Bancs publics
Où sont, Georges, les bancs publics
Des amoureux de la tendresse,
Des amateurs de la paresse, Connaissant les vrais ombilics
de Paris la tigresse ?
Les bancs sont tous déboulonnés
afin que la foule circule
Sans fin, sans conciliabule,
Sans vivants regards étonnés
D'un Paris-libellule.
Le bois des bancs réchauffa -t-il
Les gueux qui dorment sur la grille
D'un vieil enfer qui les étrille
Sans un siège pour le babil
De Paris la godille ?
Où sont Brassens, les bancs publics
Sous les arbres des doux ombrages
qui nous préservaient des outrages
Des croquemitaines, des flics
De Paris les orages ?
Sachons inventer pour demain
D'autres bancs de tendresse,
d'autres bancs de sagesse
D'un Paris qui perd son chemin...(p.78-79)
Parisphérique
Voici vingt ans que je vivote
tout au bord du périphérique,
Vingt ans, vingt ans que je sirote
Sa sucrerie atmosphérique.
Fourmis fourmillent tout le jour,
Corridors plus sombres qu'un four.
Travail-patrie, et pas d'amour.
Le temps passe tempo-tambour.
Paris, Paris périphérique,
il pleut sur chaque souvenir;
Paris, Paris-Périphérique,
je lis l'éclair de l'avenir.
murs moirés, morbides miasmes,
pigeons prisonniers du bitume,
Sourds, susurrants, sournois sarcasmes,
Je taille ma plus belle plume !
Douce déesse en pâmoison,
Oublions ce gluant poison !
La vie étincelle à foison.
rêvons d'une verte toison..
Paris, Paris périphérique,
Sortirons-nous du gris sommeil ?
Paris, Paris-Périphérique,
Plus rien ne sera pareil. (p.21)
Nous revient en mémoire le bel alexandrin de Victor Hugo : "Le mur murant Paris rend Paris murmurant".
Vers toi
toi Bièvre
qui courut vers Paris la dévoreuse
engloutie en ses canalisations
vers toi Bièvre nous allons
cueillir l'air léger de tes coteaux boisés
quittant la touffeur de la ville
ses courants d'air lourds
voici par toi l'ouverture
la naïveté du pays vrai
la vertu perdue retrouvée
toi Bièvre des pastoureaux des poètes
toi Bièvre des industriels des marchands
nous allons vers ton front
poser quelque couronne ingénue
Benjamin Fondane est fondamentalement un poète de la vie, un poète de l'humain -- l'humain vivant doué d'une dimension spirituelle.
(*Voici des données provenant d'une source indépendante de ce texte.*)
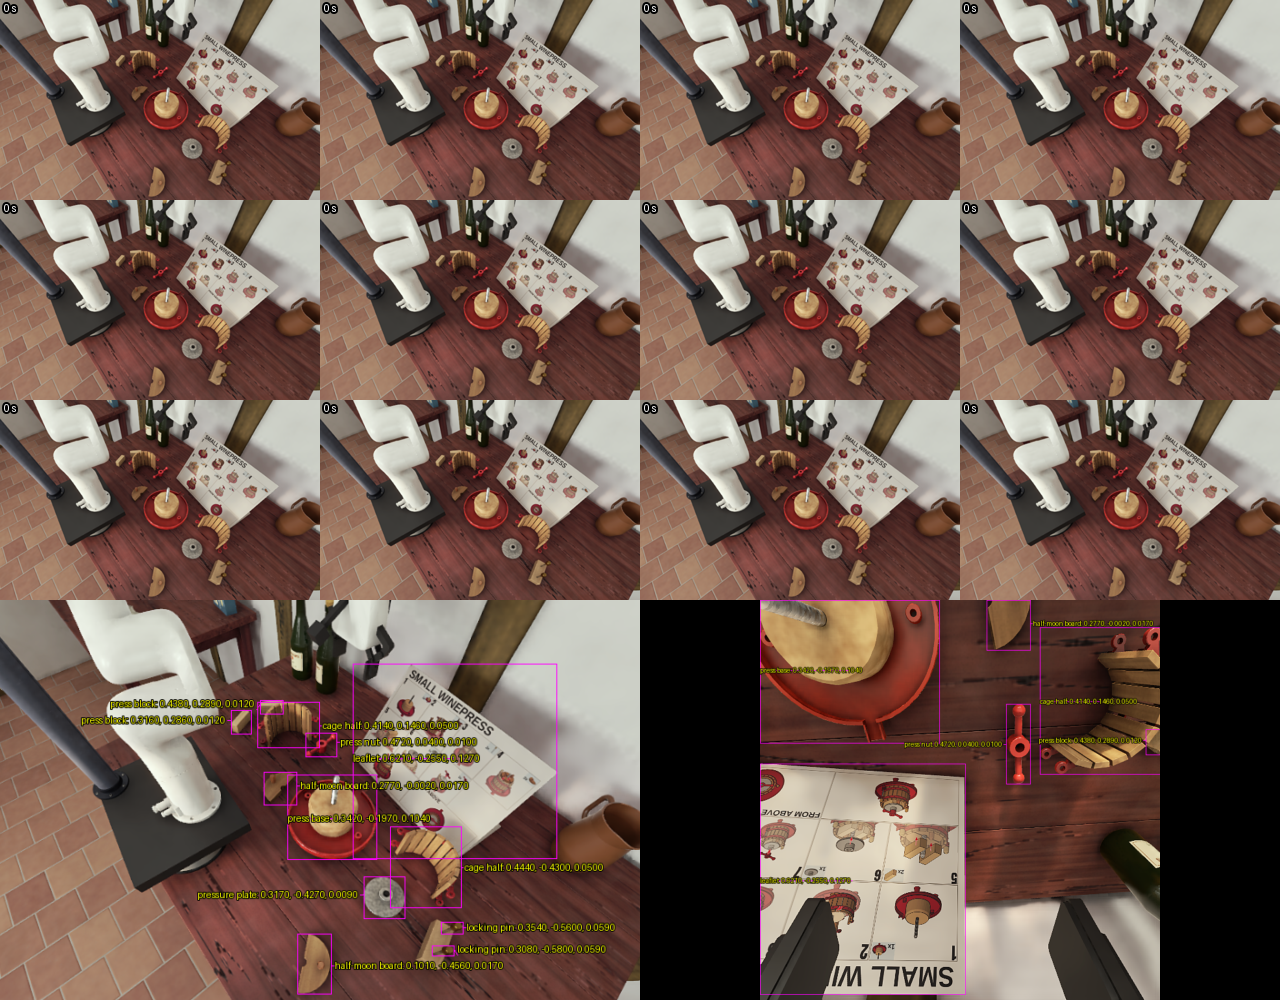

Sous le pavé la plage, fut, comme on s'en souvient, l'un des plus célèbres slogans de la révolution de Mai 1968. Aujourd'hui, presque tous les pavés parisiens sont recouverts de bitume, mettant sans doute fin à toute érection de barricades. Nous ne soulèverons pas le manteau d'asphalte pour retrouver Charles Baudelaire sur la barricade du carrefour de Buci, en 1848, mais nous contenterons d'imaginer le pas des poètes passant et repassant par les rues et ruelles de Paris. Sous le bitume, le pas des poètes.